No, not a law firm, but rather enough activity to create taxable self-employment income for Rollin J. Morehouse and Maureen B. Morehouse, in 140 T. C. 16, filed 6/18/13.
Rolly was a marketing man who inherited some South Dakota farmland and bought some more, but instead of growing, Rollie hired a manager to plant, till and weed ground cover as part of the US Dep’t of Agriculture’s Conservation Reserve Program (CRP). This pays landowners not to grow anything but ground cover on erosion-prone land.
Rollie claims it’s exempt as rent, but IRS says it’s self-employment income subject to FICA.
First, Rollie says he himself did nothing. IRS says that’s not disqualifying, many people carry on businesses through agents, and Judge Marvel agrees.
Next, Rollie claims CRP payments are exempt from SE. IRS says Congress only exempted CRP payments to landowners who receive Social Security, and Rollie doesn’t claim he does.
But was Rollie engaged in a trade or business? The self-employment tax provisions of Section 1401 are to be broadly construed. No question Rollie was in the CRP to make money, and he did.
Judge Marvel: “He negotiated and executed the CRP contracts and, by doing so, obligated himself, as the owner of the properties to satisfy significant contractual obligations regarding planting, maintenance, and use of the properties enrolled in the CRP and compliance with CRP requirements. Although petitioner did not actually perform the planting and maintenance work required by the CRP, he hired an individual, Mr. Redlin, to perform the work according to CRP specifications, purchased necessary materials, such as seed, and provided them to Mr. Redlin, and regularly inspected the properties to ensure that they were being maintained and used in accordance with the CRP contractual obligations. On these facts we find that petitioner engaged in the business of participating in the CRP and managing his CRP properties with the primary intent of making a profit.” 140 T. C. 16, at pp. 20-21.
That Rollie employed Redlin doesn’t mean Rollie wasn’t in business.

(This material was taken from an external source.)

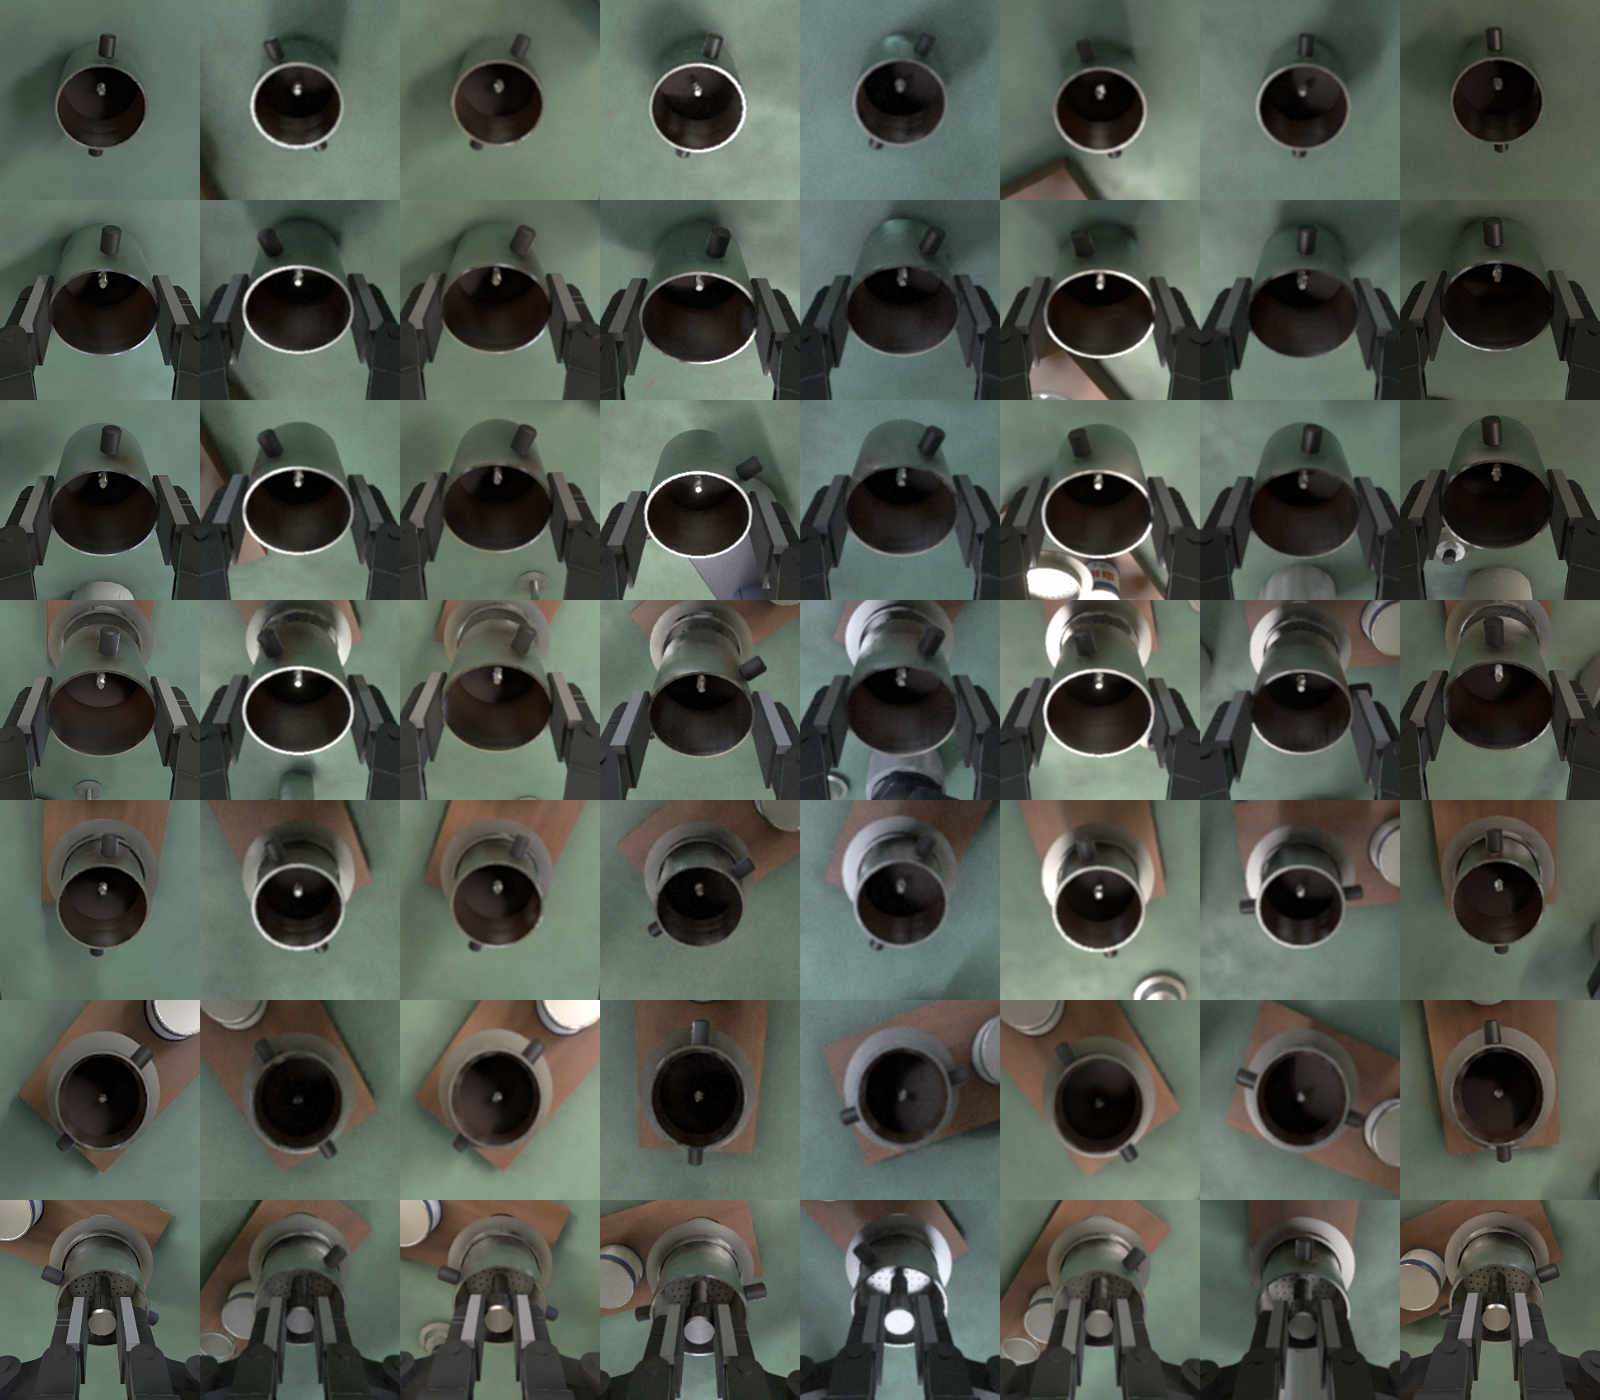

And even though USDA called the CRP payments “rent”, that doesn’t make it so. Rent is for use and occupancy of property; USDA could come and inspect, but they didn’t occupy or use the property. Rollie still had command and control. And just because the local USDA people called what Rollie did “farming”, that doesn’t make it so either.
Doing soil conservation is work, making a profit at it is carrying on a business, so Rollie owes SE tax, and Tax Court is unanimous, with no concurrences or dissents.